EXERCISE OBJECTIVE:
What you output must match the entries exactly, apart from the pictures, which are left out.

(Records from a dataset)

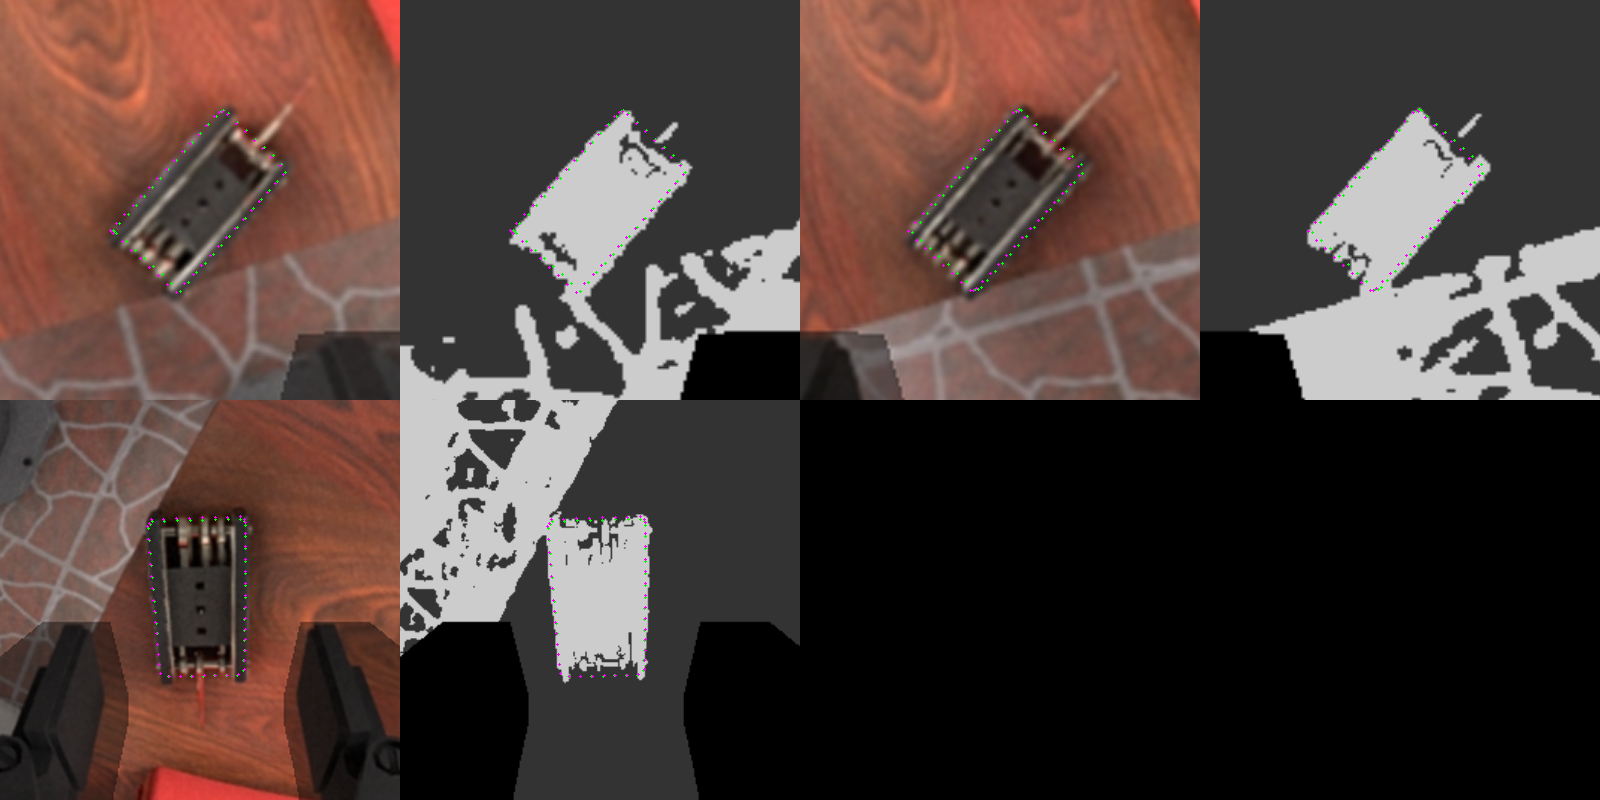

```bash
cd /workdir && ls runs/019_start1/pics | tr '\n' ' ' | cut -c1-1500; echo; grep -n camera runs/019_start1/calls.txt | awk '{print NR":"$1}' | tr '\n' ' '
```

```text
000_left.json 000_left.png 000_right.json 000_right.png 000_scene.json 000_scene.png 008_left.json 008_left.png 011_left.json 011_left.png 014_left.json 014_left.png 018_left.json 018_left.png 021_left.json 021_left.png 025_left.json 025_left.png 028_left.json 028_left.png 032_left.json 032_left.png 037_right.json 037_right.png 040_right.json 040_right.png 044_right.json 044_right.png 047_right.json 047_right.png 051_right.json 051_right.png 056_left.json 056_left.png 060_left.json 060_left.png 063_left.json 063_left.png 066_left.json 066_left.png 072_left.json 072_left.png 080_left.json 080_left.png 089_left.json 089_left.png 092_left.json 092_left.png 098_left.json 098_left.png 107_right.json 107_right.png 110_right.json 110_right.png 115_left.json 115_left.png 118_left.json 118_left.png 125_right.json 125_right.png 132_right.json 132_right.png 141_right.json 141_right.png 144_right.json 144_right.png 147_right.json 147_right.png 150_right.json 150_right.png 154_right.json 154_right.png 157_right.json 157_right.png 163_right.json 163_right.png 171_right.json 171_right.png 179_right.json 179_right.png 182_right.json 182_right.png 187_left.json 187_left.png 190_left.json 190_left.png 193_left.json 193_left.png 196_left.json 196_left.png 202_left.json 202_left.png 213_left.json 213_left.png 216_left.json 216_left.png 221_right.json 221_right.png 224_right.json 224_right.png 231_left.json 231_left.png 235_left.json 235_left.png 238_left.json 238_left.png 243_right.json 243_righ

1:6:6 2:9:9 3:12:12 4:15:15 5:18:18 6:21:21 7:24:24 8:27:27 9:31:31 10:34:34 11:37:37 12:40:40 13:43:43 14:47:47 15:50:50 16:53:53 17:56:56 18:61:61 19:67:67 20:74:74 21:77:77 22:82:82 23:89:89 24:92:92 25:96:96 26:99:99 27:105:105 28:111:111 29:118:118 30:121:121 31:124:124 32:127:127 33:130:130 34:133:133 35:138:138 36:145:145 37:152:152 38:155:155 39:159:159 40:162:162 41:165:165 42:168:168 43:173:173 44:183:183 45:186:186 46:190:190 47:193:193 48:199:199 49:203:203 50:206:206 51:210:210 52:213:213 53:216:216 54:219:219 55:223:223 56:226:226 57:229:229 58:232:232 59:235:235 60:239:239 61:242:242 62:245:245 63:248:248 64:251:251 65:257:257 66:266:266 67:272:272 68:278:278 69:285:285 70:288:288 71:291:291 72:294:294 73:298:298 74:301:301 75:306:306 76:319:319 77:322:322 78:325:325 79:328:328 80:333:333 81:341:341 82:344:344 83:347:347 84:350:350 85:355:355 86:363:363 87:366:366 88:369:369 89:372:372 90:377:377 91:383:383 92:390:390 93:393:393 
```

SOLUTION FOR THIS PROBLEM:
```bash
cd /workdir && ls runs/019_start1/pics | tr '\n' ' ' | cut -c1-1500; echo; grep -n camera runs/019_start1/calls.txt | awk '{print NR":"$1}' | tr '\n' ' '
```

```text
000_left.json 000_left.png 000_right.json 000_right.png 000_scene.json 000_scene.png 008_left.json 008_left.png 011_left.json 011_left.png 014_left.json 014_left.png 018_left.json 018_left.png 021_left.json 021_left.png 025_left.json 025_left.png 028_left.json 028_left.png 032_left.json 032_left.png 037_right.json 037_right.png 040_right.json 040_right.png 044_right.json 044_right.png 047_right.json 047_right.png 051_right.json 051_right.png 056_left.json 056_left.png 060_left.json 060_left.png 063_left.json 063_left.png 066_left.json 066_left.png 072_left.json 072_left.png 080_left.json 080_left.png 089_left.json 089_left.png 092_left.json 092_left.png 098_left.json 098_left.png 107_right.json 107_right.png 110_right.json 110_right.png 115_left.json 115_left.png 118_left.json 118_left.png 125_right.json 125_right.png 132_right.json 132_right.png 141_right.json 141_right.png 144_right.json 144_right.png 147_right.json 147_right.png 150_right.json 150_right.png 154_right.json 154_right.png 157_right.json 157_right.png 163_right.json 163_right.png 171_right.json 171_right.png 179_right.json 179_right.png 182_right.json 182_right.png 187_left.json 187_left.png 190_left.json 190_left.png 193_left.json 193_left.png 196_left.json 196_left.png 202_left.json 202_left.png 213_left.json 213_left.png 216_left.json 216_left.png 221_right.json 221_right.png 224_right.json 224_right.png 231_left.json 231_left.png 235_left.json 235_left.png 238_left.json 238_left.png 243_right.json 243_righ

1:6:6 2:9:9 3:12:12 4:15:15 5:18:18 6:21:21 7:24:24 8:27:27 9:31:31 10:34:34 11:37:37 12:40:40 13:43:43 14:47:47 15:50:50 16:53:53 17:56:56 18:61:61 19:67:67 20:74:74 21:77:77 22:82:82 23:89:89 24:92:92 25:96:96 26:99:99 27:105:105 28:111:111 29:118:118 30:121:121 31:124:124 32:127:127 33:130:130 34:133:133 35:138:138 36:145:145 37:152:152 38:155:155 39:159:159 40:162:162 41:165:165 42:168:168 43:173:173 44:183:183 45:186:186 46:190:190 47:193:193 48:199:199 49:203:203 50:206:206 51:210:210 52:213:213 53:216:216 54:219:219 55:223:223 56:226:226 57:229:229 58:232:232 59:235:235 60:239:239 61:242:242 62:245:245 63:248:248 64:251:251 65:257:257 66:266:266 67:272:272 68:278:278 69:285:285 70:288:288 71:291:291 72:294:294 73:298:298 74:301:301 75:306:306 76:319:319 77:322:322 78:325:325 79:328:328 80:333:333 81:341:341 82:344:344 83:347:347 84:350:350 85:355:355 86:363:363 87:366:366 88:369:369 89:372:372 90:377:377 91:383:383 92:390:390 93:393:393 
```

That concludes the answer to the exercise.